Armenia - National police chief Vladimir Gasparian (L) is confronted by protesters outside a government building in Yerevan, 12Jan2012.
Armenia - National police chief Vladimir Gasparian (L) is confronted by protesters outside a government building in Yerevan, 12Jan2012.
The chief of the Armenian police, Vladimir Gasparian, chaired on Tuesday the first meeting of a special police task force charged with preventing fraud and other violations during the May 6 parliamentary elections.

The ad hoc body set up last week is headed by one of Gasparian’s deputies, Hunan Poghosian, and comprises other high-ranking police officials, including Ashot Karapetian, head of the Directorate General of Criminal Investigations.

Addressing the task force, Gasparian reiterated his pledges that the police will be “impartial” in enforcing law in the run-up to the elections and on voting day.

“I bear personal responsibility for the peaceful and fair conduct of the elections related to the work of the police,” Gasparian told RFE/RL’s Armenian service (Azatutyun.am) after the meeting.

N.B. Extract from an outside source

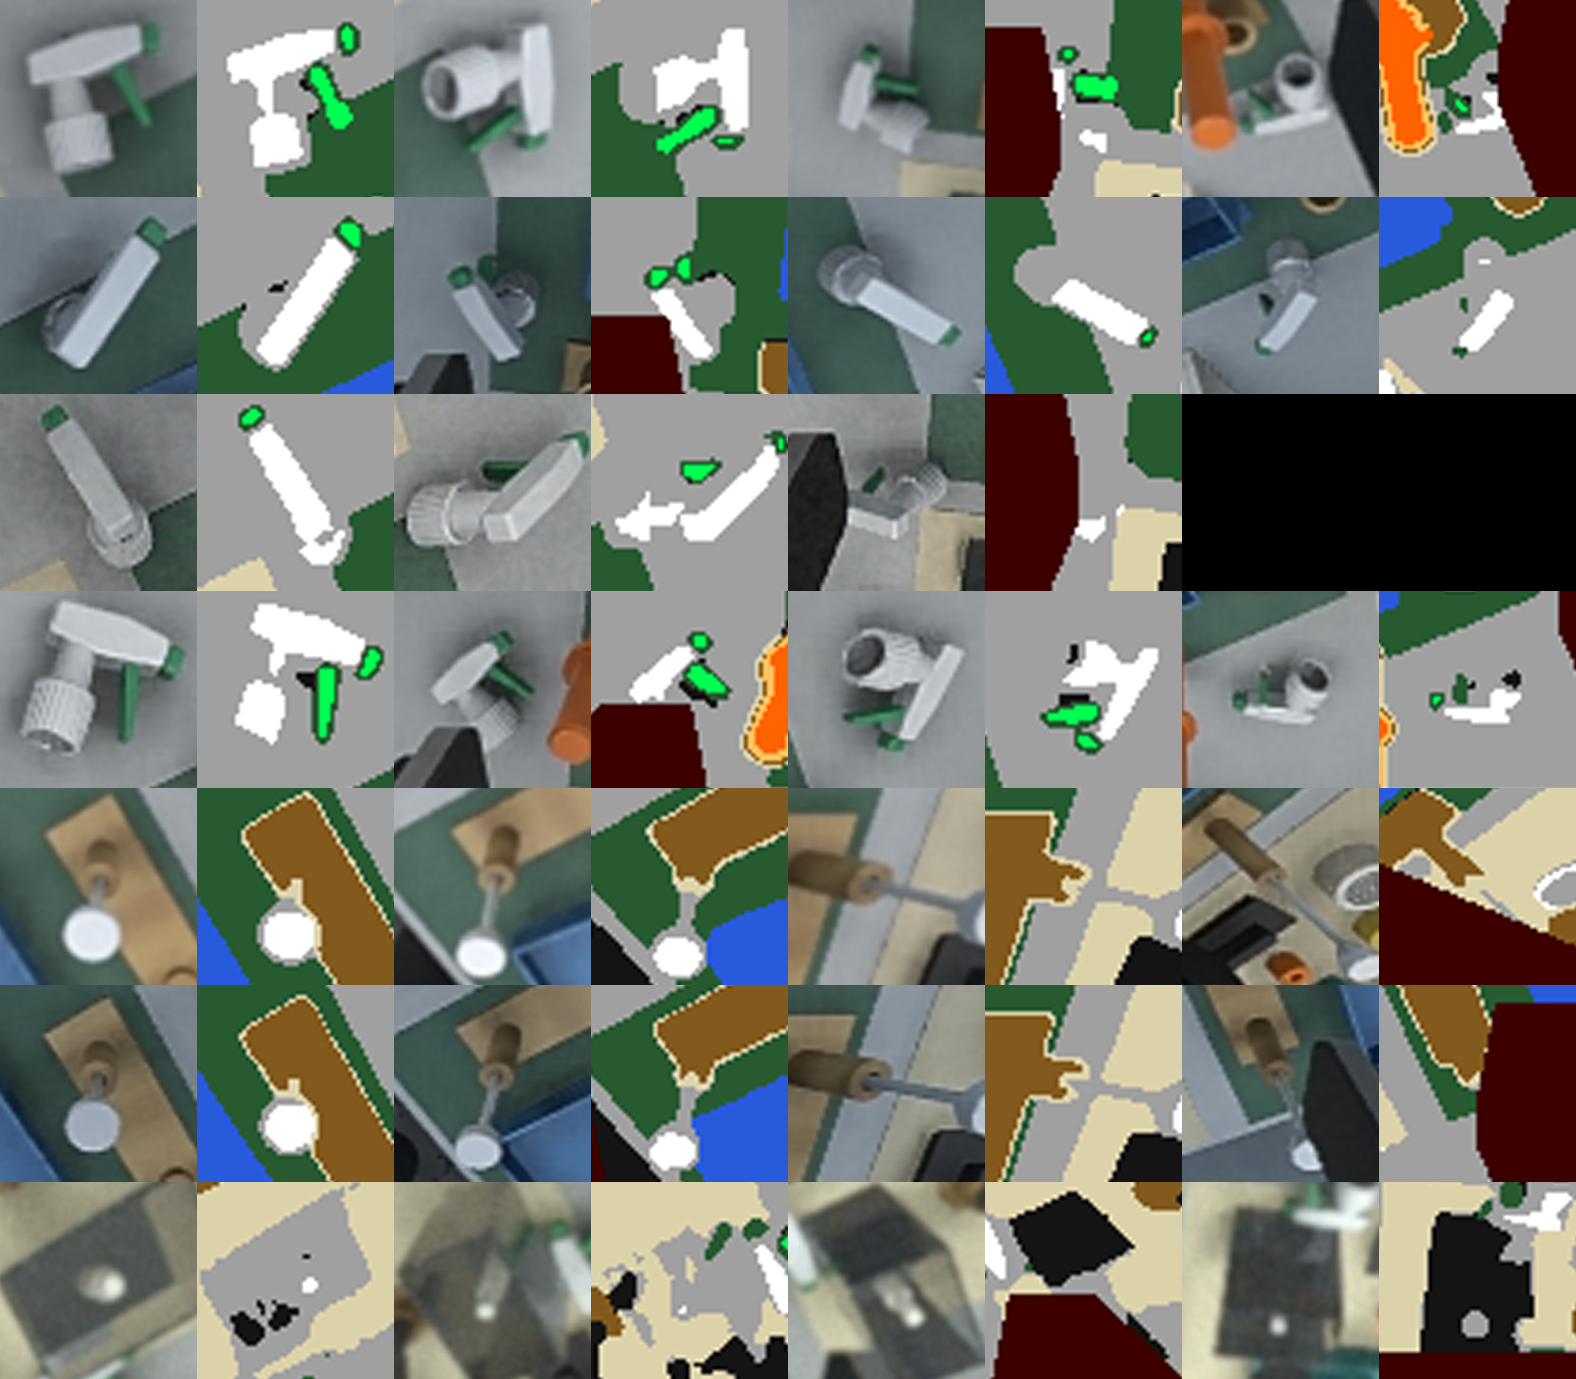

“As police chief, I will once again state that we will be impartial, our approaches will be non-partisan and non-political,” he said. “For the police, there will be no opposition and government during this period. There is only a country, a state, justice and one objective: free and fair elections.”

The Armenian opposition will greet these assurances with skepticism. Opposition parties have long accused law-enforcement authorities of turning a blind eye and even contributing to vote rigging.

Poghosian told the meeting that the task force will have structures in all Armenian regions and launch a hotline for citizens witnessing election-related irregularities. It also plans to closely cooperate with international election observers, he said.

According to Gasparian, the task force will also form special teams tasked with verifying the accuracy of national vote registers released by the police last week.

The lists indicate a sizable increase in the number of Armenia’s eligible voters since 2008, a fact that has prompted strong protests from the main opposition Armenian National Congress (HAK). The HAK claims that the authorities have further inflated the number to be able to cast bogus votes in place of hundreds of thousands of voters absent from the country.

“This is Vova Gasparian’s gift to Serzh Sarkisian aimed at showing that he is a much more talented minister that [his predecessor] Alik Sargsian because he can increase the number of voters by 185,000 in four years,” HAK leader Levon Ter-Petrosian charged at a rally on Friday.

Gasparian dismissed Ter-Petrosian’s claims and ruled out the possibility of fraudulent voting on behalf of absent voters. “Levon Ter-Petrosian holds rallies and he can say whatever he wants,” he said. “There is no need to comment on Levon Ter-Petrosian’s statements because I simply don’t respond to imaginations.”